Our weekends centre around doing things for the children (albeit things that aren't too tedious for us!), like going to the beach, children's events at country parks, woods, playgrounds, farms etc.

Whereas when I was a child, every Saturday morning was a trip to town to pay the bills and every Sunday was a supermarket trip to do the weekly shop, interspersed with boot fairs and antiques fairs.

Though tbf, I wish that was the worst of their sins.

And actually I disagree with a PP that you later learn your parents are human and you should forgive their sins.

Despite living with the aftermath of having alcoholic parents, there's no way on earth I'd treat my DC like parents did me. I'm definitely not perfect but I try my hardest to not be like them.

Silversun83 · 03/08/2021 18:38

I'm actually a bit Shock at some PPs' perceptions of their childhoods.. "I had an amazing childhood/I couldn't have asked for better parents but... [insert story of mental/emotional abuse].

Lunaballoon · 03/08/2021 18:45

Drunk driving and smoking like chimneys while me and DB were in the car. This was in the 70s so probably not that shocking back then Hmm

Tara336 · 03/08/2021 19:10

10 years old stood with my suitcase after a week long school trip, all the other children’s mums were there excited to see their kids after their first ever trip away except mine. I stood there with my case watching everyone being greeted and chatting excitedly and leaving with their parents, the coach drove off and I was told there alone. I started to drag my suitcase as best I could and walk home alone.

12 years old first trip abroad with the school, France for 10 days on an exchange, get back to the school 10pm at night, same thing everyone’s parents are there but mine. A neighbour whose son was on the trip with me waited with me thinking my parents would turn up eventually..
they didn’t. Neighbour took me home and had a go at my parents for being neglectful... my mum had a go at me as soon as the neighbour left for causing trouble.

Maggiesfarm · 03/08/2021 19:24

I remember having a doll's pram, quite an elaborate one that looked like a 'real' one only smaller. I had to take it out with my mum when she went shopping. She met somebody she knew and was talking, my mind was elsewhere and the pram went out into the road and upended. All the traffic stopped, one driver thought there was a real baby in it.

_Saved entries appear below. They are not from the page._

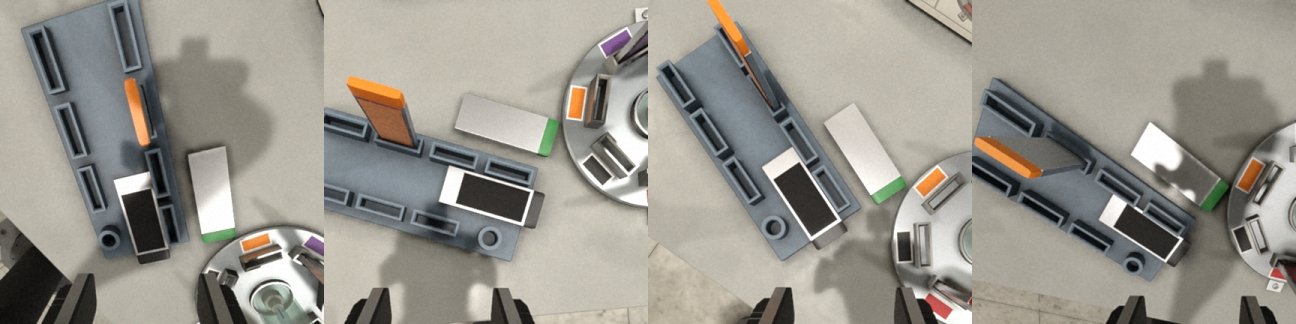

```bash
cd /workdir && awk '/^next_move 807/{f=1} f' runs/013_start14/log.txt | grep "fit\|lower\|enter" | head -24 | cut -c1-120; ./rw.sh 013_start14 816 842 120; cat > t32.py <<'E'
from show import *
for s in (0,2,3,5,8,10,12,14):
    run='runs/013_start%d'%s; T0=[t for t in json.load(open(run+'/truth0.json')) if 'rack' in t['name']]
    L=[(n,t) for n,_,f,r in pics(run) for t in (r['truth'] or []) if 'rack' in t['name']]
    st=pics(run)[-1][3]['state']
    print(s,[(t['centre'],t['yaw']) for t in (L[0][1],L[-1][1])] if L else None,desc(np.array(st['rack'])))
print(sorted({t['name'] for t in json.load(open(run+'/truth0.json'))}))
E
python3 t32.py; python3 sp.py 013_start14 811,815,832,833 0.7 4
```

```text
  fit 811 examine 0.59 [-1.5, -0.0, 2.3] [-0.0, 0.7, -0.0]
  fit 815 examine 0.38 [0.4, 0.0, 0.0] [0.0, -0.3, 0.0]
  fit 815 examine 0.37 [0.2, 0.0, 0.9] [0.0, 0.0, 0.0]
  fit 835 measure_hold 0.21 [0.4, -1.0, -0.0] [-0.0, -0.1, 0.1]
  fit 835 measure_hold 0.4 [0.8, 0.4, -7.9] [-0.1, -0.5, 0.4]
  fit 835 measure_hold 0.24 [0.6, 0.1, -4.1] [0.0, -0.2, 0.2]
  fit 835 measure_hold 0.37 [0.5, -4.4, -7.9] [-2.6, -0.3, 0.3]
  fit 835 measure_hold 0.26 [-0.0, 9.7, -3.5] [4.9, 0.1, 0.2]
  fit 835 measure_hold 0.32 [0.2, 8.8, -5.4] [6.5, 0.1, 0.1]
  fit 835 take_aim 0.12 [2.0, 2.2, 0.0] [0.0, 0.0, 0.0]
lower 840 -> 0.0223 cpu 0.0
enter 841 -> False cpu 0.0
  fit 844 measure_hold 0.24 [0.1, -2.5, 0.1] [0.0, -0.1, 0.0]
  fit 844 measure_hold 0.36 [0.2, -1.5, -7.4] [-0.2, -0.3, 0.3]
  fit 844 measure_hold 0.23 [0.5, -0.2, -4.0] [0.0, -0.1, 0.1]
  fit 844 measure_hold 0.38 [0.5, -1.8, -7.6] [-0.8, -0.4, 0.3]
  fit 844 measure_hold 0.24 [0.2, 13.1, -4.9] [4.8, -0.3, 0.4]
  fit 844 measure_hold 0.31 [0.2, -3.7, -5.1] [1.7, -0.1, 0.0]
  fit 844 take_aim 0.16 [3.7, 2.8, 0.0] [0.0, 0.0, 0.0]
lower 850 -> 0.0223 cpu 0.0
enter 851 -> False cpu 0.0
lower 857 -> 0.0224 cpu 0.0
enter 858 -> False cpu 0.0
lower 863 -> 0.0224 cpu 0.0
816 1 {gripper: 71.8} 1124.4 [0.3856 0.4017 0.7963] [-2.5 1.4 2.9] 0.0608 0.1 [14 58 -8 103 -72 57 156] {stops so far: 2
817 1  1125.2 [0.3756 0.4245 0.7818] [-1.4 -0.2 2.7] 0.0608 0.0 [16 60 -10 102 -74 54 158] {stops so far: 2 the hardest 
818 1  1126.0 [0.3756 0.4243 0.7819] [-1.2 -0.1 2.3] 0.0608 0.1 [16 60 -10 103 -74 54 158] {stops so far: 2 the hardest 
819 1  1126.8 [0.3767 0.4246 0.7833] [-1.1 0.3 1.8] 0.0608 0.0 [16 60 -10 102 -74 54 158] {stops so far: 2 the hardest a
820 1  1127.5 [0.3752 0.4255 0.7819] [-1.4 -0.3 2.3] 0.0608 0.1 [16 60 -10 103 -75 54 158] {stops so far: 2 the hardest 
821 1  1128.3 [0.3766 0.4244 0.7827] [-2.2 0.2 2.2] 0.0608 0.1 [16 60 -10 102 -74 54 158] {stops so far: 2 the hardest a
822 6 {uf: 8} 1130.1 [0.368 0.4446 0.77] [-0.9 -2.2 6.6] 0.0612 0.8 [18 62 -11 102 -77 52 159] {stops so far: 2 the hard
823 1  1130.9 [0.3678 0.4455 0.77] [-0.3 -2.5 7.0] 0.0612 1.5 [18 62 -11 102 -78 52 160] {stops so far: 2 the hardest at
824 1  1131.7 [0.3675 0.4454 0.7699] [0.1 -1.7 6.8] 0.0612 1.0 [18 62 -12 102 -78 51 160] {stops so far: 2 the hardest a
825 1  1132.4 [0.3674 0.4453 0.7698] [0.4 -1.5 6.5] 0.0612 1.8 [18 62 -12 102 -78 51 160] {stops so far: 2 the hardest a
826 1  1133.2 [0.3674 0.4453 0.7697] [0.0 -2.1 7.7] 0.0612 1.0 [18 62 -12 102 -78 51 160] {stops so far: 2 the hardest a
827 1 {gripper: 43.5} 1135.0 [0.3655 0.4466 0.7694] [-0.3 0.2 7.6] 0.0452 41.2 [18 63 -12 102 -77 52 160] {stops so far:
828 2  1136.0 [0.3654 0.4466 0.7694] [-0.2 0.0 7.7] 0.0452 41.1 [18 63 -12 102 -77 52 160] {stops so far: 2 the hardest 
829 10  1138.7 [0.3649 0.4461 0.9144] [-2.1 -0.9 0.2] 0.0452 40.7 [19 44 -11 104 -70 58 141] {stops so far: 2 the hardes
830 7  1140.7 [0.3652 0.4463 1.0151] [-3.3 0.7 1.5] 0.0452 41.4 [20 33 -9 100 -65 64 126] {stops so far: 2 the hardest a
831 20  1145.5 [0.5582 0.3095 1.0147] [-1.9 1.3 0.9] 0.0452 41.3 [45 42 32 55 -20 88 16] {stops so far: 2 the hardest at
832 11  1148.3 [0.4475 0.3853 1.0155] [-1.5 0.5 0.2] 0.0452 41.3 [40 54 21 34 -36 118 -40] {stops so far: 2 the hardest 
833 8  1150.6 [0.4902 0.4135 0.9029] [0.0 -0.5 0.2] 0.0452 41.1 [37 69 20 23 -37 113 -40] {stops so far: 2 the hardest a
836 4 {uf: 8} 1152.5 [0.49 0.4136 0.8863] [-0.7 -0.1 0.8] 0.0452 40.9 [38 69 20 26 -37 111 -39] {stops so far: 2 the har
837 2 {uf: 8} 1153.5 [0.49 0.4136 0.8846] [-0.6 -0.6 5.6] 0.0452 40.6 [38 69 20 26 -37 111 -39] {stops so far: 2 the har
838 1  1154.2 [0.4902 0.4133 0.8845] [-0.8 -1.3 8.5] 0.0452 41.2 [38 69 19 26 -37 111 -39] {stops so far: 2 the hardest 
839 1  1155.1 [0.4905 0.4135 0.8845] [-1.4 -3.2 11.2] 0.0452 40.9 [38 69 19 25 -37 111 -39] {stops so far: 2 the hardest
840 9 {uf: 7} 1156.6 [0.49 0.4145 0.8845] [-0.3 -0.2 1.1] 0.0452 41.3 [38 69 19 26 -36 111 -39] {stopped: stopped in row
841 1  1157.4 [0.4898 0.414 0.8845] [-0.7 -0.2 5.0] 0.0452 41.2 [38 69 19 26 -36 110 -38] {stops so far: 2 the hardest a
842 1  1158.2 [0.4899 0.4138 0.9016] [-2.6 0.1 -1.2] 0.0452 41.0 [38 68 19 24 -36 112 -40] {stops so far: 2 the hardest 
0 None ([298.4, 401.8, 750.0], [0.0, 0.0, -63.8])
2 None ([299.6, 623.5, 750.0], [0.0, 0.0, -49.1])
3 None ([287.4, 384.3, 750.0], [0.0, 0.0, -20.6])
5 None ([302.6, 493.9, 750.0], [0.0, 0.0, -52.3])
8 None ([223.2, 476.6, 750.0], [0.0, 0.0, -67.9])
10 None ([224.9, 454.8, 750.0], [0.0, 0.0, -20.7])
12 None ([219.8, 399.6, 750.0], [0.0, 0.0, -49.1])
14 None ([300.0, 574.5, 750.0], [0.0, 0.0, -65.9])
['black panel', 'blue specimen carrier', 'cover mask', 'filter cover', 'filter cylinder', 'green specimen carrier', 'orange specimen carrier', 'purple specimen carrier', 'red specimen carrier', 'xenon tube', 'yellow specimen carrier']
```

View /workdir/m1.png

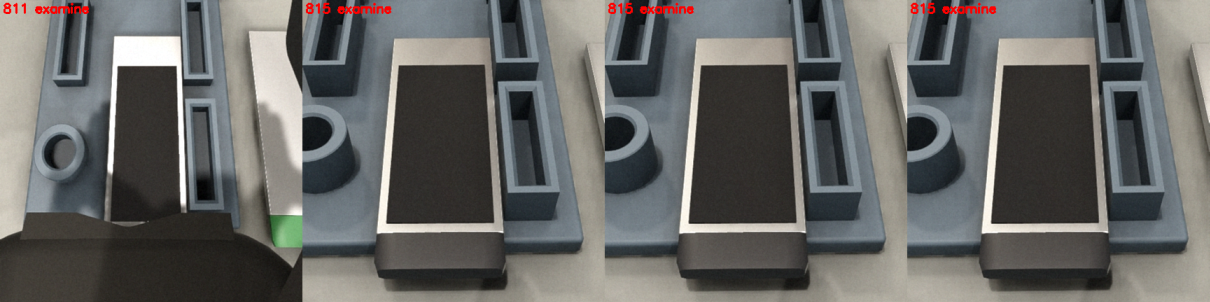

My mother was so cross with me for letting it go but I was only four and had no idea about brakes and things, apart from the fact that I was excruciatingly embarrassed about pushing it around in public. The way she carried on you would have thought I'd pushed it into the road and I didn't.

Afterwards she said, "I wanted to put my shopping in your pram!".

I never went out with it again or played with the thing, hated it.

Cherrysoup · 03/08/2021 19:26

Never heard ‘I love you’ from either parent
Got left to entertain myself for the summer holiday because mum couldn’t be arsed to take us anywhere-she was a teacher.
Dad rolled in during the early hours very often shit faced with his team (very sociable job, lots of boozing involved). Mum allowed this and STILL thinks she did the right thing. Other wives refused to allow them to disrupt the kids that way.
Left me home alone with a bully elder brother who would punch me then leave. Once, I broke my arm falling off my bike. Luckily, a relative phoned and got my parents back from the pub. I needed stitches and to have the arm re-set under GA.
Got told off for needing the loo so often so ended up peeing on the bedroom floor. Maybe I should have been taken to the doctor?

2catsandhappy · 03/08/2021 19:51

@memberofthewedding Your nan sounds awsome!